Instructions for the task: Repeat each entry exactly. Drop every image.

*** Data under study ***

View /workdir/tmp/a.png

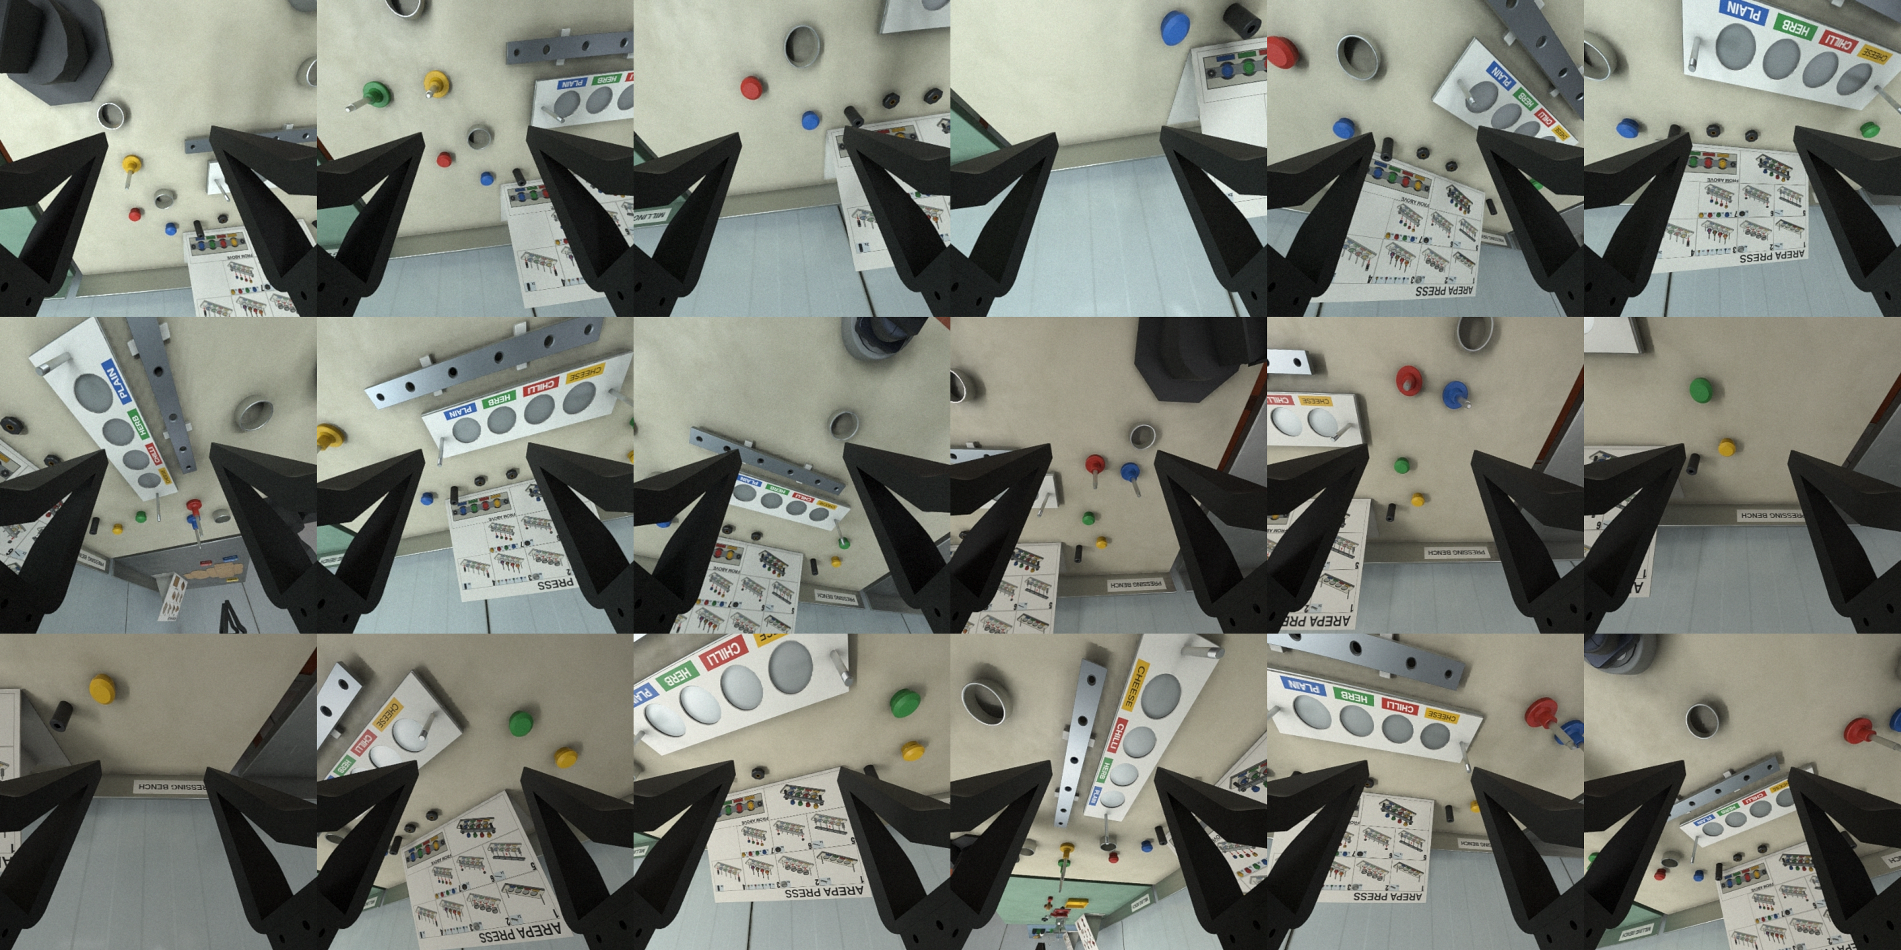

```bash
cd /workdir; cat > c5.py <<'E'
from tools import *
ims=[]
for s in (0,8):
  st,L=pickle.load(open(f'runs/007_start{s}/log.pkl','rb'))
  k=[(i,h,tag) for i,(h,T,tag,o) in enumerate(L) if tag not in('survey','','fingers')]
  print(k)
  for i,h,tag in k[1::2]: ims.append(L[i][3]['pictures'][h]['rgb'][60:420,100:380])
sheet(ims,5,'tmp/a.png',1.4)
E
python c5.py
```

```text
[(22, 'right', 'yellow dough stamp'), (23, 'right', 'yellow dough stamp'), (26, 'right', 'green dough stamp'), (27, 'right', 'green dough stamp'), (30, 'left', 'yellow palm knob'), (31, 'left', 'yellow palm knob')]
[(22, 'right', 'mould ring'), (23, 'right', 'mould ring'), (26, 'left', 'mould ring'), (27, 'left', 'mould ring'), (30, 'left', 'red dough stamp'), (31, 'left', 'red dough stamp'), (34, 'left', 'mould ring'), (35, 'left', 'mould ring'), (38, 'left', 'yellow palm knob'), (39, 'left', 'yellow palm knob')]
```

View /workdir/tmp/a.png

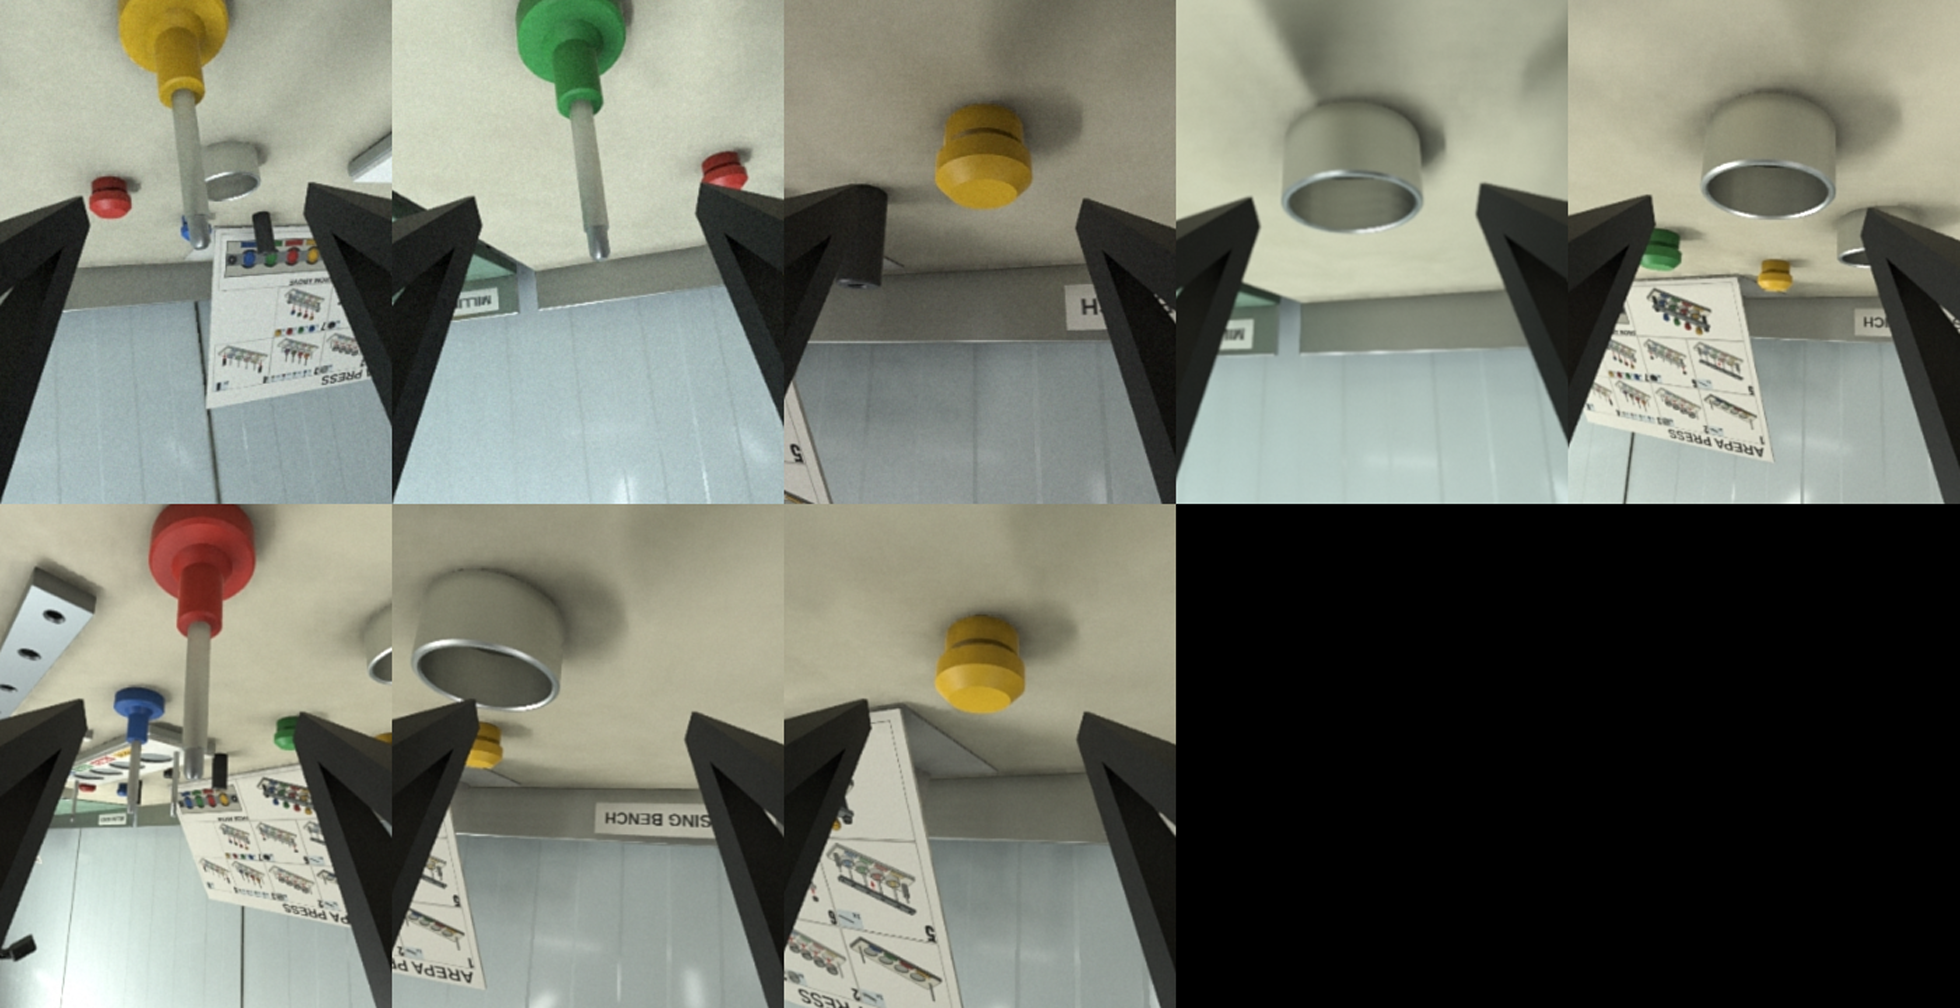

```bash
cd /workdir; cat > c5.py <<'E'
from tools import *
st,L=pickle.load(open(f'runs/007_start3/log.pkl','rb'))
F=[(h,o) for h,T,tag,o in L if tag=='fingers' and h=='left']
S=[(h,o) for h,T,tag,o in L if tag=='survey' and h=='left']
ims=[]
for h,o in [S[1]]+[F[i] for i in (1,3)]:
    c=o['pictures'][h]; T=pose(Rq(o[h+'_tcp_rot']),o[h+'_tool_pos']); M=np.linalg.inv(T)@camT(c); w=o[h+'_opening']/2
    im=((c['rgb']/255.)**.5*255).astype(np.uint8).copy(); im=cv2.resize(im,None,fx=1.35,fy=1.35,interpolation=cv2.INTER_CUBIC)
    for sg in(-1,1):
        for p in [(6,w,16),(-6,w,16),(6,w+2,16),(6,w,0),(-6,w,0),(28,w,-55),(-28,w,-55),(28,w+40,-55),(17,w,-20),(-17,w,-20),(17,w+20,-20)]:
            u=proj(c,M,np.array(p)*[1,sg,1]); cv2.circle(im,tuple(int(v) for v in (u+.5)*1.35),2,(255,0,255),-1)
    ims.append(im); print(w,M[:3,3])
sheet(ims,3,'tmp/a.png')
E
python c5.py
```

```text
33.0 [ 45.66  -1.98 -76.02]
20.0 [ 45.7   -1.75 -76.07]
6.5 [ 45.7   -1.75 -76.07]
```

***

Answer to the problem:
View /workdir/tmp/a.png


```bash
cd /workdir; cat > c5.py <<'E'
from tools import *
ims=[]
for s in (0,8):
  st,L=pickle.load(open(f'runs/007_start{s}/log.pkl','rb'))
  k=[(i,h,tag) for i,(h,T,tag,o) in enumerate(L) if tag not in('survey','','fingers')]
  print(k)
  for i,h,tag in k[1::2]: ims.append(L[i][3]['pictures'][h]['rgb'][60:420,100:380])
sheet(ims,5,'tmp/a.png',1.4)
E
python c5.py
```

```text
[(22, 'right', 'yellow dough stamp'), (23, 'right', 'yellow dough stamp'), (26, 'right', 'green dough stamp'), (27, 'right', 'green dough stamp'), (30, 'left', 'yellow palm knob'), (31, 'left', 'yellow palm knob')]
[(22, 'right', 'mould ring'), (23, 'right', 'mould ring'), (26, 'left', 'mould ring'), (27, 'left', 'mould ring'), (30, 'left', 'red dough stamp'), (31, 'left', 'red dough stamp'), (34, 'left', 'mould ring'), (35, 'left', 'mould ring'), (38, 'left', 'yellow palm knob'), (39, 'left', 'yellow palm knob')]
```

View /workdir/tmp/a.png


```bash
cd /workdir; cat > c5.py <<'E'
from tools import *
st,L=pickle.load(open(f'runs/007_start3/log.pkl','rb'))
F=[(h,o) for h,T,tag,o in L if tag=='fingers' and h=='left']
S=[(h,o) for h,T,tag,o in L if tag=='survey' and h=='left']
ims=[]
for h,o in [S[1]]+[F[i] for i in (1,3)]:
    c=o['pictures'][h]; T=pose(Rq(o[h+'_tcp_rot']),o[h+'_tool_pos']); M=np.linalg.inv(T)@camT(c); w=o[h+'_opening']/2
    im=((c['rgb']/255.)**.5*255).astype(np.uint8).copy(); im=cv2.resize(im,None,fx=1.35,fy=1.35,interpolation=cv2.INTER_CUBIC)
    for sg in(-1,1):
        for p in [(6,w,16),(-6,w,16),(6,w+2,16),(6,w,0),(-6,w,0),(28,w,-55),(-28,w,-55),(28,w+40,-55),(17,w,-20),(-17,w,-20),(17,w+20,-20)]:
            u=proj(c,M,np.array(p)*[1,sg,1]); cv2.circle(im,tuple(int(v) for v in (u+.5)*1.35),2,(255,0,255),-1)
    ims.append(im); print(w,M[:3,3])
sheet(ims,3,'tmp/a.png')
E
python c5.py
```

```text
33.0 [ 45.66  -1.98 -76.02]
20.0 [ 45.7   -1.75 -76.07]
6.5 [ 45.7   -1.75 -76.07]
```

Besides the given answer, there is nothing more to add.